We’ve seen multiple times that they tend to miss the communications enablement piece. They may have included everything from the hardware component in the grid itself. They may have even done the software selection of an ADMS and built in that $5 to $10 to $15 million that it’s going to take to do those systems. But they still then forget the comms piece, which is an interesting perspective, and why we like to talk about the three things as a whole. It’s not only the hardware, but also the technologies—the software solution and the communications—that truly makes the grid modernization successful.
POWER: What outcomes can utilities expect if they invest in the full ecosystem needed for ADMS and DERMS?
Bartak: Off the bat is the visibility. The visibility that they are now starting to see—whether that’s a DERMS or just showing your DERs within your ADMS or your EMS [Energy Management System]—it’s that visibility from a safety perspective. When we’re thinking about outages—when a storm rolls in or a planned outage—the number one focus is making sure that we can return electricity back to our customers safely. And so, by having all of that in one pane of glass, if you will, or maybe an Operations Center, we’re able to work through energization—switch order management—in a safe and effective way.
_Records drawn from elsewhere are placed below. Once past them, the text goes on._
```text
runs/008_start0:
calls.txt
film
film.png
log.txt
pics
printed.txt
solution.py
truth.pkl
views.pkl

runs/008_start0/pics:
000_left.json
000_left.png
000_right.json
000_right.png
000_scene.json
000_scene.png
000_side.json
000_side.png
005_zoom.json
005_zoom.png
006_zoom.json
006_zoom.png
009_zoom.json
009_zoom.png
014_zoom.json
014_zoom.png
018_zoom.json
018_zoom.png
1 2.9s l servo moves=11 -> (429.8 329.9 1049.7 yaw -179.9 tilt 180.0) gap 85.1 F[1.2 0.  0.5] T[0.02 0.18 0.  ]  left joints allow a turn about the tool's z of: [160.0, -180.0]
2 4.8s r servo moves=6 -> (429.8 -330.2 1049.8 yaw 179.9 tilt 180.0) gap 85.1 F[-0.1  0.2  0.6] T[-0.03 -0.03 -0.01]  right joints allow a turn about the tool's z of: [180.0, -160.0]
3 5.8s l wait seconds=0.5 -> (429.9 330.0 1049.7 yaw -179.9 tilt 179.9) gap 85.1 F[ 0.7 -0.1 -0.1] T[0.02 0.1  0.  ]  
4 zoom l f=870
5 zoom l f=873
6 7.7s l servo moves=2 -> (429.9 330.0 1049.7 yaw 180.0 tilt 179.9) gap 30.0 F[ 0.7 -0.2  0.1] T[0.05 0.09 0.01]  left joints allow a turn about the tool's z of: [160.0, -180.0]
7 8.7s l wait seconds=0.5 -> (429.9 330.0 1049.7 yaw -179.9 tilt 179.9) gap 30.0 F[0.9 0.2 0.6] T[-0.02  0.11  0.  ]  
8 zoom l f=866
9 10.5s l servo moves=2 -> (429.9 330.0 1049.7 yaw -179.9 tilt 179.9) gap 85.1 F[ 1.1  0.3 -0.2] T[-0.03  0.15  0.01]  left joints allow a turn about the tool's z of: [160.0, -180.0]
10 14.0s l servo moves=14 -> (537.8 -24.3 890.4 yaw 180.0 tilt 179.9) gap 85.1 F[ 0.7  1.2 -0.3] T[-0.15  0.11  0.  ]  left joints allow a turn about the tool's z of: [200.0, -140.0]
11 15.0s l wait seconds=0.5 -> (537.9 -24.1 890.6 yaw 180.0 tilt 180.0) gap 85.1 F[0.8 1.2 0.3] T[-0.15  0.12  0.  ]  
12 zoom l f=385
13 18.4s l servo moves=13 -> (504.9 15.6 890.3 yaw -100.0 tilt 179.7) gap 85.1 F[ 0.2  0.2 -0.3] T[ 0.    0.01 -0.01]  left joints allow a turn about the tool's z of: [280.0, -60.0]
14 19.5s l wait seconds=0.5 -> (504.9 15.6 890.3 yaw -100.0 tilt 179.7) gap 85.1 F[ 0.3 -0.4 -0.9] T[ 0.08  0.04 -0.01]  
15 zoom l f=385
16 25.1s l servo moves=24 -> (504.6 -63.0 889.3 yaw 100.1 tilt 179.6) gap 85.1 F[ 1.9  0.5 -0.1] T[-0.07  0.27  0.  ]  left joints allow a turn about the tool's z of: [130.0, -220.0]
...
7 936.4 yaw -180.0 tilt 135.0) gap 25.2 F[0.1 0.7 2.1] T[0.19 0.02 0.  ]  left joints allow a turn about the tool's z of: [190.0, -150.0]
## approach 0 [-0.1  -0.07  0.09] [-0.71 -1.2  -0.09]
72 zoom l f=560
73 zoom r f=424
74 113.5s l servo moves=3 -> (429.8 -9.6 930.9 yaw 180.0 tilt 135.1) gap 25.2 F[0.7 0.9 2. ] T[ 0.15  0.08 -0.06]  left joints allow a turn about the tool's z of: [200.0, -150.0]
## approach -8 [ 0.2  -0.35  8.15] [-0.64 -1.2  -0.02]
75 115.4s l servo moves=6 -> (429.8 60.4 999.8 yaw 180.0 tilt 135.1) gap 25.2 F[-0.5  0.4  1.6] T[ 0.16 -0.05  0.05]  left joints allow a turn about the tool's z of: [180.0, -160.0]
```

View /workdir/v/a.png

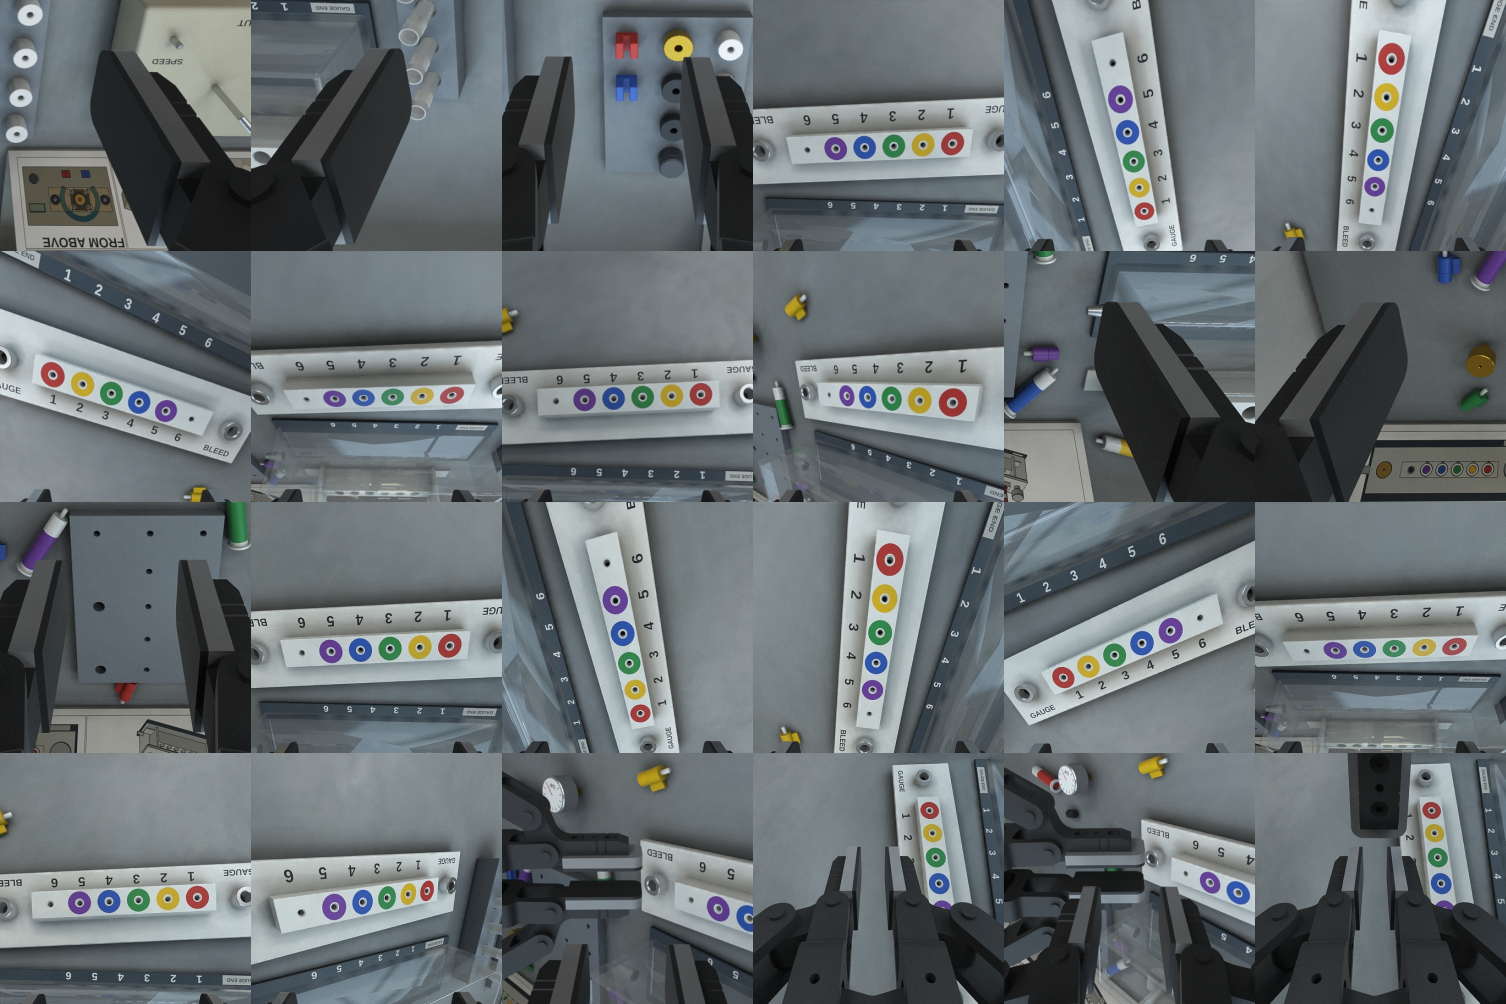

It also gives them a little bit more power from a decision-making perspective as well, maybe for future planning, for new subdivisions or new upgrades—the ability to change out their grid and maybe change conductor size to be more effective. From a DERMS perspective, it’s, again, that insight into what we have, where can we control, maybe that we can defer, then improve, generation costs or other things within that network.
Brown: From the ADMS side, it comes down to resiliency. System resiliency is one of the biggest things they’re going for, and rightly so. I mean, that’s what it’s built around.
From the DERMS side, it gets a little more interesting in that, it can enhance system resiliency. It can also save generation costs, especially over time. I think we’re going to see some efficiencies as we start to really monitor the way the power is delivered over the grid in a more advanced manner. And we’re going to be able to leverage our customer-deployed renewable resources.
You’re seeing more and more customers’ microgrids, or even house systems, being put on the grid. We need to be able to monitor and manage and watch what that does. But we can also use those inputs to the grid in a more efficient manner and use them to enhance reliability and lower overall energy costs. There are a number of utilities who have plans to defer additional generation built by the utility by leveraging customer-based renewal resources. And I think there’s some reality in that over time.
Bartak: The ADMS and the DERMS help enable advanced functionality to have more automated control or switch order management, FLISR—fault location, isolation, and service restoration. Being able to do those things, create the programs, understand how we can recover more customers, and have those schemes set up by having that advanced program can send out and dispatch in a lot quicker fashion.
Both those systems enable a lot more key decision-making that in the past would have resulted in a truck roll to a substation to then go drive the line. Now, we can potentially have better direction: “Hey, it’s going to be on feeder A and check spans 3 and 4, because I believe, based on customer outages and FLISR restoration, that’s going to be your best bet.” So, it really does help the troubleshooters in the field.